Harry and Lumley exchanged looks of shock. Maxwell ran his narrowed gaze over the bookshelf. Arrow remained standing at attention.

“Captain Arrow,” Prinny said with a huff of laughter. “At ease. Please. I can’t think when you look as though you’re about to call out orders to fire a hundred cannon at the Spanish fleet.”

Arrow’s shoulders relaxed.

And there followed a general lessening of tension in every man, Harry noted. Maxwell took a puff from his cheroot. Lumley grinned, and Harry uncurled his fingers, which he’d balled into fists at his sides.

Yes, Prinny was in his cups, but he was also in a good mood.

“As I was saying,” His Royal Highness went on, “Liza and I were passing through, and we couldn’t help overhearing your conversation, gentlemen.” He opened his snuffbox with a grand flourish, pretended to inhale some—everyone knew he really despised the stuff—and returned it to his pocket. “And I’m shocked—nay, dismayed,” he went on, “at the state of affairs in this room. Can’t be good for the Empire when its best and brightest are gloomy.”

He leveled an eye at Harry. “Yes, I include even you in that description, young man. Despite everything I’ve heard about your bedding the captain’s wife while your unit suffered an ambush, of all things”—Liza gasped—“you can’t be a complete disgrace if the Duke of Mallan is your father.”

Harry’s chest knotted. “Thank you, Your Highness,” he gritted out.

But inside, his heart grew harder. And smaller.

Prinny looked around assessingly. “We must correct this situation. What you need is hope—hope that you may avoid legshackles. And not just a vague hope.” His expression brightened and he raised his right index finger. “You’ll need a surety!”
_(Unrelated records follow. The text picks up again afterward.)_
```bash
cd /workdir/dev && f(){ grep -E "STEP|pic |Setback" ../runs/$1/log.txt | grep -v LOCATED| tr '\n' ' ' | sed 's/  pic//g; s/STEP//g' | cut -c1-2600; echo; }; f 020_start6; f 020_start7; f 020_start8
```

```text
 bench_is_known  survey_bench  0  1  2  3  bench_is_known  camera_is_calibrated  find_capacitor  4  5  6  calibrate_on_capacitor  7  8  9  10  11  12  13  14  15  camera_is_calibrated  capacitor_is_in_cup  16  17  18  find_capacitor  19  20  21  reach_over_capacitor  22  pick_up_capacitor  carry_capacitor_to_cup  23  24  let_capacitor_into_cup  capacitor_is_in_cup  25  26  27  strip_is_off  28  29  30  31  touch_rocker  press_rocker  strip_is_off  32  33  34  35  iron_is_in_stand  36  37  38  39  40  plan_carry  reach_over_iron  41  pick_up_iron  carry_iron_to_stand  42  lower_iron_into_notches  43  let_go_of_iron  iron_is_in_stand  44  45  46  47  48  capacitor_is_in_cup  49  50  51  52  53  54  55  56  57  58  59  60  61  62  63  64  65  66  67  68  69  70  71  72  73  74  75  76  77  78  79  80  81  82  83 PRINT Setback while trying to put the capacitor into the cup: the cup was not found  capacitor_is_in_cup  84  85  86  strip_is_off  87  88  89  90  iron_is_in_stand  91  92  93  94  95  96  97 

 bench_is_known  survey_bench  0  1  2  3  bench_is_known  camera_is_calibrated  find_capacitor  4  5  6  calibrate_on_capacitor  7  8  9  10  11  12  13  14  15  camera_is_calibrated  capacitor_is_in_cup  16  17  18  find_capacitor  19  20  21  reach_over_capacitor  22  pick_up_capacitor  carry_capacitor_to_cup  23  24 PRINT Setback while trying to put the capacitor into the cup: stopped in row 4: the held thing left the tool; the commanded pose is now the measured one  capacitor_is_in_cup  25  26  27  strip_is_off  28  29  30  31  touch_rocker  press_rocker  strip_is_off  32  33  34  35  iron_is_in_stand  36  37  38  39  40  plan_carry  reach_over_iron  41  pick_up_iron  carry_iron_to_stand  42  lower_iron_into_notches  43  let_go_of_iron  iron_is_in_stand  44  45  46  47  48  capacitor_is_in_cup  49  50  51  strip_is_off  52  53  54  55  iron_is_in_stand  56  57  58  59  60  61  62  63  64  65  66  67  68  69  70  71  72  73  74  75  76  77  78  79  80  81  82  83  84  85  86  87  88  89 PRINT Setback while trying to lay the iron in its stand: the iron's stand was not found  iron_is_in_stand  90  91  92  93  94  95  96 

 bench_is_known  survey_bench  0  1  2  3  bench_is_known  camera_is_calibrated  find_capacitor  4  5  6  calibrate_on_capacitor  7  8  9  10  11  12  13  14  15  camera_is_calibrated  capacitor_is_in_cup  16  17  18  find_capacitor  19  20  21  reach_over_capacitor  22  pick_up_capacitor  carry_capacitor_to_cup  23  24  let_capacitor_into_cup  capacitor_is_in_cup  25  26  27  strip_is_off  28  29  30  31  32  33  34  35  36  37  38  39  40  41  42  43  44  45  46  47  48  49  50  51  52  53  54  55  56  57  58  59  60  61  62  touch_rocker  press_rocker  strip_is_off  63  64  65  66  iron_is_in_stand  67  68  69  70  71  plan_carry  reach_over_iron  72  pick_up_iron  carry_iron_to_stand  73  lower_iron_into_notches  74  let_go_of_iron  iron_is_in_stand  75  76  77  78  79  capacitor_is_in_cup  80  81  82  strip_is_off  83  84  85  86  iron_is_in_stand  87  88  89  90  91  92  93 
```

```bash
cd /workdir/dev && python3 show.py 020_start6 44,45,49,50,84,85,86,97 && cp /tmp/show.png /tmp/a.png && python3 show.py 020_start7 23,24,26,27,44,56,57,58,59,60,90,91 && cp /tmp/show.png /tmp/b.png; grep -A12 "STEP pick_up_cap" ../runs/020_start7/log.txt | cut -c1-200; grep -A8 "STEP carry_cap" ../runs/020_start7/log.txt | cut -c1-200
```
“Yes!” Liza clapped her hands.

“We need to make it impossible,” Prinny said, “for any matchmaking mamas, silly debutantes, and conniving bettors to rob your bachelor days of their necessary frivolity. Who’s got a quill and paper?”

No one did. Harry wondered what the Prince was about.

A coach-and-four rattled by the window, and through the door, there were the regular sounds of club life: voices rising and falling, the scrape of forks and knives against plates, the clink of bottle against glass.